Maximal possible edges in graph

Question

A graph has 20 vertices. If two vertices are of same degree, they are not connected by an edge. Find the maximal possible number of edges in such a graph

I tried constructing it through diagram but am getting 1 vertex of 19 degree and rest of the vertices of other degree but am not able to proceed further. My approach is to find the number of vertices with degree satisfying the above condition and then using the handshaking lemma but am unable to proceed.

Can you please suggest some hints on the same?

Answer 1

I am not sure that this is true, but let us assume that in an optimal solution, every vertex is adjacent to every other vertex of a different degree. So the optimal solution might be a complete $k$-partite graph with no two partition classes of the same size.

I made a computer search to find the repetition-free partition $20=n_1+\cdots +n_k$ that maximizes

$$|E|=\sum_{i<j} n_i n_j,$$

since this is the number of edges of the resulting graphs.
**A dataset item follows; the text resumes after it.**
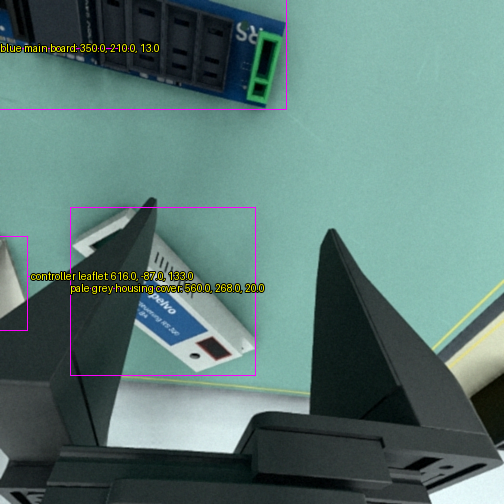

The result is $K_{2,3,4,5,6}$ is optimal with 155 edges.

---

Just in case you wonder, I used the following (quite unreadable) Mathematica code

MaximalBy[
    { #, Plus @@ Times @@@ Subsets[#,{2}] } & /@ 
        Select[IntegerPartitions[20],DuplicateFreeQ],
    Last
]

With output {{{6,5,4,3,2},155}}.

Answer 2

It turns out that $155$ is not the maximum. Via integer linear programming, I found that the maximum is instead $156$, attained by graphs with degree sequences $$(19,18,18,17,17,17,16,16,16,16,15,15,15,15,14,14,14,14,14,12),$$ $$(19,18,18,17,17,17,16,16,16,15,15,15,15,15,14,14,14,14,14,13),$$ and $$(19,18,18,17,17,17,16,16,16,16,15,15,15,15,14,14,14,14,13,13),$$ and perhaps others.